Мы вошли в дом, спустили жалюзи, чтобы спастись от ослепительной белизны за окном, и улеглись в постель. Я возле «внутреннего окна» с амфорами, М. с другой стороны. Я посмотрела на потолок, пытаясь представить себе ту, другую кровать точно над нами, и тут меня пронзила молниеносная догадка, она же разгадка этого помещения.
Мы лежим в бывшей церкви! Причем как раз в ее алтарной части! Потолки, расположение стен и окон, да и самих помещений, даже предметы — все подтверждало предположение, что это перестроенная церковь. Я сказала М.:
— Да это же церковь!
Он осмотрелся, пытаясь расшифровать окружающее пространство, стремительно преобразовать его в своем воображении и абстрагироваться от реальности, и ответил:
— Да, действительно церковь. Но ты посмотри перед собой!
На стене напротив нас, над пышными барочными деревянными консолями висели две иконы. Напротив меня икона с ликом Христа, напротив моего мужа икона Богородицы с младенцем на руках. Они находились в застекленных ящичках, оснащенных сигнализацией, и по стилю очень сильно отличались от всего интерьера.

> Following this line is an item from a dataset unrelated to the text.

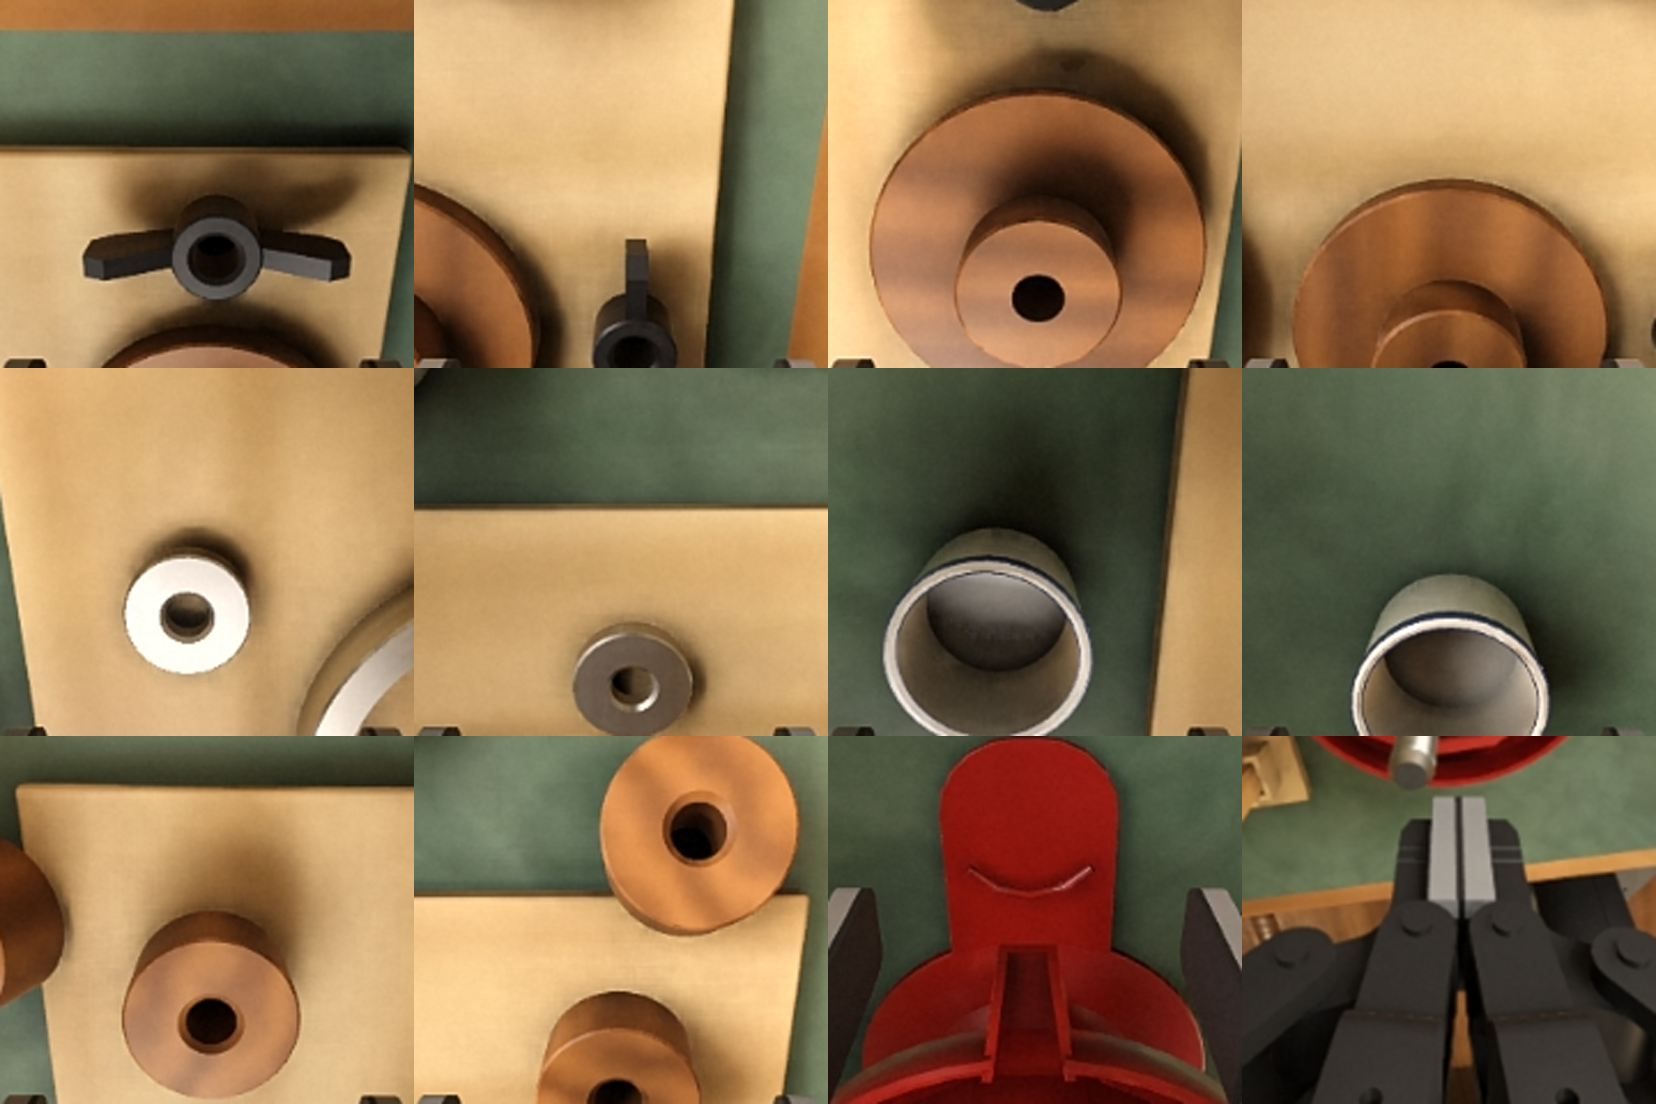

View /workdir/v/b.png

— Это восемнадцатый век, — шепнул М.
— Я не буду спать в церкви. Пошли наверх, там тоже есть кровать, — шепнула я.
— Там тоже церковь, — ответил М.
Мы оказались в ловушке.
— Неужели ты не видишь, что все вокруг совершенно больное, — быстро зашептала я. — Ты что, не понял, что вся эта «коллекция» помечена знаком тернового венца?
— Да нет же, это лавровый венец, — убеждал меня он.
— Нет, абсолютно точно терновый, я уверена.
— Сейчас лучше поспать, мы очень устали. Потом подумаем. Это же дневной сон, а не ночной. Обдумаем все позже…
Действительно, усталость и напряжение добили меня, и я заснула мертвым сном. Даже сейчас я не могу сказать, сколько времени прошло до того момента, когда мы оба, моментально проснувшись, перепуганные вскочили с кровати. Земля, уходя из-под ног, с глухими звуками ударов где-то в глубине, сотрясалась так сильно, что две амфоры в своих стеклянных клетках подскакивали на металлических ободках. Трясло сильнее, гораздо сильнее, чем в первый раз. Потом наступила тишина. Ноги у меня отнялись, сердце бешено колотилось. Мы молча смотрели друг на друга. Я достала успокоительную таблетку и запила ее водой, которую запрещено было использовать для питья.